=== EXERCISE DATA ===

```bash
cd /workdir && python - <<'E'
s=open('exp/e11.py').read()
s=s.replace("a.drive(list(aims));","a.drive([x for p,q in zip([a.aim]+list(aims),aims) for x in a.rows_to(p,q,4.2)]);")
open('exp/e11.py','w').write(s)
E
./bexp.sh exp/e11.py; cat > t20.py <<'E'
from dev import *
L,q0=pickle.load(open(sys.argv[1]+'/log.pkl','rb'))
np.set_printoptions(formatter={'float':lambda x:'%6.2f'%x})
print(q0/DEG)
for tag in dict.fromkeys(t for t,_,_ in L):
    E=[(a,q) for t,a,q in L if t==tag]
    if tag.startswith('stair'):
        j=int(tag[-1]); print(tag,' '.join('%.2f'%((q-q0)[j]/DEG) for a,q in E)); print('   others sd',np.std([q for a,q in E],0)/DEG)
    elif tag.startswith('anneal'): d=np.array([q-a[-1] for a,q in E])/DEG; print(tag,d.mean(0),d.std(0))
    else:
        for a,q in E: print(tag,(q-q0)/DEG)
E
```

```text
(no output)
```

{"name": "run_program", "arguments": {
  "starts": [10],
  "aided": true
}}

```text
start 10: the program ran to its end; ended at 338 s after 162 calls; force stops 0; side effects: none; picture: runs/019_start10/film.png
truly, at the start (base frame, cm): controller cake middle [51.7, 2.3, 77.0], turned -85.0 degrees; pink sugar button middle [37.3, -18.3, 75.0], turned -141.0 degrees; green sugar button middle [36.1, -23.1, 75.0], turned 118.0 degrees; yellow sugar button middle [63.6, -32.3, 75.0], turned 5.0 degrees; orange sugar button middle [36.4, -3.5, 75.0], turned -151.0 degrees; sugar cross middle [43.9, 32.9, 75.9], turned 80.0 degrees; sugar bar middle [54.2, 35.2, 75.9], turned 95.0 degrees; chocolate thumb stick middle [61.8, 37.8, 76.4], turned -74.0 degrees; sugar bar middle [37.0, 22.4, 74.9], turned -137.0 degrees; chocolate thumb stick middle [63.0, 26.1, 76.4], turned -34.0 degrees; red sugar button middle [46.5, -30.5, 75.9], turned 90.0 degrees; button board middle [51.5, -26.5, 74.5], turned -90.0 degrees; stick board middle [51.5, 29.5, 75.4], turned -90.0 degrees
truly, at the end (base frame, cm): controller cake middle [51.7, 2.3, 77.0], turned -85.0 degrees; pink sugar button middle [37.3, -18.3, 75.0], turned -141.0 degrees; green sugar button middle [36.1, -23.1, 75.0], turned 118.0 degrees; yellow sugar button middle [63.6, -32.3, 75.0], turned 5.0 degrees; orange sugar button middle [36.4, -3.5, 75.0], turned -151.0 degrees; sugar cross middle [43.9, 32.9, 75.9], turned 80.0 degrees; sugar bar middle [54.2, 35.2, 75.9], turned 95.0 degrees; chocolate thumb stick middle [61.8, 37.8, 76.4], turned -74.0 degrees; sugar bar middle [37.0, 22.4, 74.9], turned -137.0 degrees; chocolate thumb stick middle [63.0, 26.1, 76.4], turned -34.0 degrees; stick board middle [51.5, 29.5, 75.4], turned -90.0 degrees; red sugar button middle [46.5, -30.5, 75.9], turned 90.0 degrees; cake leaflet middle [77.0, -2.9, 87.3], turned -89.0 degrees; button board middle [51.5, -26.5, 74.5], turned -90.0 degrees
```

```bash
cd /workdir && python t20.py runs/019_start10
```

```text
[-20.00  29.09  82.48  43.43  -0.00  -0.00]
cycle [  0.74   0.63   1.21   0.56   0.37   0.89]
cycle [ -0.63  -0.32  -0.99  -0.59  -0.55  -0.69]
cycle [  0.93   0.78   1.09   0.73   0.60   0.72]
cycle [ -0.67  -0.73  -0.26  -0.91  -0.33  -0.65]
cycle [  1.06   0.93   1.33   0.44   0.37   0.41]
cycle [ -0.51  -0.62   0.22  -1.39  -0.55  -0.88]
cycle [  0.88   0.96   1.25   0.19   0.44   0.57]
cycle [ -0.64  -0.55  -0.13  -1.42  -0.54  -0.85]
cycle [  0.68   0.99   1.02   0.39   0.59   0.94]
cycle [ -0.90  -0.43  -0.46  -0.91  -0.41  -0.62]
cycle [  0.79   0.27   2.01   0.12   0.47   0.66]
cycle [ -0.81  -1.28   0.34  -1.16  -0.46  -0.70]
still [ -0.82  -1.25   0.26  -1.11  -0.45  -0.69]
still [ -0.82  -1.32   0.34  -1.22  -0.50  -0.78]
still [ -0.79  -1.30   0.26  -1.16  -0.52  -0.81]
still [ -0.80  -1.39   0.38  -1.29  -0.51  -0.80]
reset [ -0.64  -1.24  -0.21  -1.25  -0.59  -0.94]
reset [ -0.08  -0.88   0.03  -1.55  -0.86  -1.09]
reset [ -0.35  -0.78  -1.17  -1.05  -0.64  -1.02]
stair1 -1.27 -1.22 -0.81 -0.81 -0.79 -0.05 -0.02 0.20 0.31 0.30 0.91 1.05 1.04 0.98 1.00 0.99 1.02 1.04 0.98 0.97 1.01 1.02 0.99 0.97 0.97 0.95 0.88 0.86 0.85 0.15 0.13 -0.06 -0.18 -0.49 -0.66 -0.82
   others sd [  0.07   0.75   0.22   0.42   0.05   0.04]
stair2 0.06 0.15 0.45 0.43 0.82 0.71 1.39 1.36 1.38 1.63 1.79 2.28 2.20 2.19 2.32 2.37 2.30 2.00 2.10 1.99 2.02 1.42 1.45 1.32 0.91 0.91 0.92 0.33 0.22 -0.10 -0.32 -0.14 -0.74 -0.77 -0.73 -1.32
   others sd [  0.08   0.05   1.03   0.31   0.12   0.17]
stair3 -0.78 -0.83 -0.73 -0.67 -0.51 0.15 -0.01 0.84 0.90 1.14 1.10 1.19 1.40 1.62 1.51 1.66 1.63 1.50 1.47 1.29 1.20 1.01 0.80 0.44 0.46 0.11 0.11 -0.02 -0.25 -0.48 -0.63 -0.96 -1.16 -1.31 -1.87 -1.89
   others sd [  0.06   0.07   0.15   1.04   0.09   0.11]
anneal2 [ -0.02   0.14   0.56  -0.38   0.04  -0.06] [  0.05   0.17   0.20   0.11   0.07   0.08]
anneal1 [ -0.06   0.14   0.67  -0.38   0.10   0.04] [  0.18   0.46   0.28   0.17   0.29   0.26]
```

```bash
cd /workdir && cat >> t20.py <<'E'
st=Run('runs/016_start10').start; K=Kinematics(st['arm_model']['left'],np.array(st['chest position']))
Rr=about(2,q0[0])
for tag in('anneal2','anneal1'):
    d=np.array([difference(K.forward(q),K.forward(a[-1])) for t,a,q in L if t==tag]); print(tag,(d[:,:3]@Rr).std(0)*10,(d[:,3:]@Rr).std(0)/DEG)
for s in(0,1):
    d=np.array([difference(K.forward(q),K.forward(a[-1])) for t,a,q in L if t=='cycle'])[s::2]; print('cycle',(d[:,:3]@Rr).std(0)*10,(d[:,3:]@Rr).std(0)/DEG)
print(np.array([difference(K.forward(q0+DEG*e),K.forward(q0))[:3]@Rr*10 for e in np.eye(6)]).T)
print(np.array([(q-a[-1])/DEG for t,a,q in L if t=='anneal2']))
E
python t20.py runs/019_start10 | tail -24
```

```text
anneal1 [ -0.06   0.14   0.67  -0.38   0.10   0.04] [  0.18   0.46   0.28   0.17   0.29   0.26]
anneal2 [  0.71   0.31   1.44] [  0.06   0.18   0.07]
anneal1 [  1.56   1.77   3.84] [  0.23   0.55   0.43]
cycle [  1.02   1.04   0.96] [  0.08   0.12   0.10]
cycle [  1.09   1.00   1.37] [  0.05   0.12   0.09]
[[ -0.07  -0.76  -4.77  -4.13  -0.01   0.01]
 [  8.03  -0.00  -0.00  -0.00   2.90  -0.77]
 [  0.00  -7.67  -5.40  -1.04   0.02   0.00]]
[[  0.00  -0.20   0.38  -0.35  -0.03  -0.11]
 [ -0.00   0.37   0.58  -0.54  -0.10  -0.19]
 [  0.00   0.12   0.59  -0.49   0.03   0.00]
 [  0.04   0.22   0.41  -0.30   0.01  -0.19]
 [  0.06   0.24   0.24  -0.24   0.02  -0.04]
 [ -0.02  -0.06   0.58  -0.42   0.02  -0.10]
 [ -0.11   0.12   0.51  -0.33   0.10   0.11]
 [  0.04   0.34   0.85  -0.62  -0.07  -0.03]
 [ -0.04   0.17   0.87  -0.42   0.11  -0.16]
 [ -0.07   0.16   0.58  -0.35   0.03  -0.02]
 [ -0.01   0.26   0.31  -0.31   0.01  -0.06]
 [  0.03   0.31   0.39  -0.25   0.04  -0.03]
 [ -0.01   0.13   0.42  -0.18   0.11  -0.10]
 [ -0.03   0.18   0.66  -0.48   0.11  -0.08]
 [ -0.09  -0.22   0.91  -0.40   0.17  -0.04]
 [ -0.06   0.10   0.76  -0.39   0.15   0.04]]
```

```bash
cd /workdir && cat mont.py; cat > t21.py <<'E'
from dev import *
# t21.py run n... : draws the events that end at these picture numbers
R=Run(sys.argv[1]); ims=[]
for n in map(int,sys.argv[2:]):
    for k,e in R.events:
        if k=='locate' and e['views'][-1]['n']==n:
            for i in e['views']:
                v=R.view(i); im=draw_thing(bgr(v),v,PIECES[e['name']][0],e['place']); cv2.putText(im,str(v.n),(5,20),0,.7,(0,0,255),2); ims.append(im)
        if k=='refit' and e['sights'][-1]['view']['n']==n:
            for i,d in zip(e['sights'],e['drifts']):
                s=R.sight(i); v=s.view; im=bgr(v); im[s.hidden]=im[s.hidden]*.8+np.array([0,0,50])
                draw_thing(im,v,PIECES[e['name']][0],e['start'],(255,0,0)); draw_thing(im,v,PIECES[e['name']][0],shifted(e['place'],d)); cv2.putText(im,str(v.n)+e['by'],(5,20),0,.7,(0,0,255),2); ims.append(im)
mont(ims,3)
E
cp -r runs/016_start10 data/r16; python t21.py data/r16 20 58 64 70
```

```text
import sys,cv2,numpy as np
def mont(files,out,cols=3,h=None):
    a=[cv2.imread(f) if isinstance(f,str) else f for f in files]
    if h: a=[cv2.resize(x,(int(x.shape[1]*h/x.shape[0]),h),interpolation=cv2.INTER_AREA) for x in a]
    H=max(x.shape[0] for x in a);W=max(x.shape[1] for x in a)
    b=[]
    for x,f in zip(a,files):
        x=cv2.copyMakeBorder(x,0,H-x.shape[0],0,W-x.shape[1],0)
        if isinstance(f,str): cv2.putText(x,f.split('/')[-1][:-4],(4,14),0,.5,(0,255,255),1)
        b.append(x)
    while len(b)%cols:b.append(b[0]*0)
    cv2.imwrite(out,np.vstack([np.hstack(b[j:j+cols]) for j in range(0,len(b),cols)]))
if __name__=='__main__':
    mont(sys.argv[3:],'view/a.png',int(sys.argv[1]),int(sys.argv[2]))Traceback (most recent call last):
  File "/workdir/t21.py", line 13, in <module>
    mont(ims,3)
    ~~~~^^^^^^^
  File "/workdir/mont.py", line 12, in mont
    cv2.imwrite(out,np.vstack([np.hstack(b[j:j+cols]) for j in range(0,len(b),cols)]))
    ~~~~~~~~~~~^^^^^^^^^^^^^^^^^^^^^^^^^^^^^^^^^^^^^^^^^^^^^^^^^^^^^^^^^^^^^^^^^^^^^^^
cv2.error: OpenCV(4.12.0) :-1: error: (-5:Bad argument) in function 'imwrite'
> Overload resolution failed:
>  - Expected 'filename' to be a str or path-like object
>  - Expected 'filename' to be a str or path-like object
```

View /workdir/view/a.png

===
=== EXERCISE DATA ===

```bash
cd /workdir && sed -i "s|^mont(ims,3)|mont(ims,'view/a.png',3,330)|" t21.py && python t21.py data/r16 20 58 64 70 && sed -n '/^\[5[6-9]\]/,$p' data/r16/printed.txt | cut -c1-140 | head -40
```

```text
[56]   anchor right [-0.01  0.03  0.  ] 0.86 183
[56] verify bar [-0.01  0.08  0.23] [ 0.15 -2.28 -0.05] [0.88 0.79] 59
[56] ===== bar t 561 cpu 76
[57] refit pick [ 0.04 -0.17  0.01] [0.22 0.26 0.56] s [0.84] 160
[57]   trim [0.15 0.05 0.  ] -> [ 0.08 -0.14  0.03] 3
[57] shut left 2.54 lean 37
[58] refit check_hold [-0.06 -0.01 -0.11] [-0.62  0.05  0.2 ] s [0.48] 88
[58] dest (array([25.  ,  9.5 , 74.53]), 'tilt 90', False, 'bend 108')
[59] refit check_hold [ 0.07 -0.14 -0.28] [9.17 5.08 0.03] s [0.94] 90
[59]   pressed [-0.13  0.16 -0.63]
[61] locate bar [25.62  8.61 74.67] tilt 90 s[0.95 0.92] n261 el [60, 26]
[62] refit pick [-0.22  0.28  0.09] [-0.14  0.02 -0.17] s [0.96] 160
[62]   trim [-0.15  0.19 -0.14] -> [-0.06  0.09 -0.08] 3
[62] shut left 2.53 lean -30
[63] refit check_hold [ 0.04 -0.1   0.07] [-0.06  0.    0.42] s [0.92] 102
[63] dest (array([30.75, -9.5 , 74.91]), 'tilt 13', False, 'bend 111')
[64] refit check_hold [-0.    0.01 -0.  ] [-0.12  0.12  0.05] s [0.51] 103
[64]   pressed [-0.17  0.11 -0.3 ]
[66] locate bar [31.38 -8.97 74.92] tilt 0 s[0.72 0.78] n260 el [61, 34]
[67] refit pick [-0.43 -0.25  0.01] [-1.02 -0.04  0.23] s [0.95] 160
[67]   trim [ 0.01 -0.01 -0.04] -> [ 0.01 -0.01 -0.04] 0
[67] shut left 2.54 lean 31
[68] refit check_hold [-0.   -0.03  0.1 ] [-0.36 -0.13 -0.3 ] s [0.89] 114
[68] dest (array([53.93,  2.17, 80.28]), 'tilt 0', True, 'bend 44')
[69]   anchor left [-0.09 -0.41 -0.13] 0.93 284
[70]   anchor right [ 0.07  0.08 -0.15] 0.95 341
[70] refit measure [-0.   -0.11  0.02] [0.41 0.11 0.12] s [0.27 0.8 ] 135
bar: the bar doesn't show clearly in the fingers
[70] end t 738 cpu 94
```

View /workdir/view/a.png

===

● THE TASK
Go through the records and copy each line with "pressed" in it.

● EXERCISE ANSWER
[59]   pressed [-0.13  0.16 -0.63]
[64]   pressed [-0.17  0.11 -0.3 ]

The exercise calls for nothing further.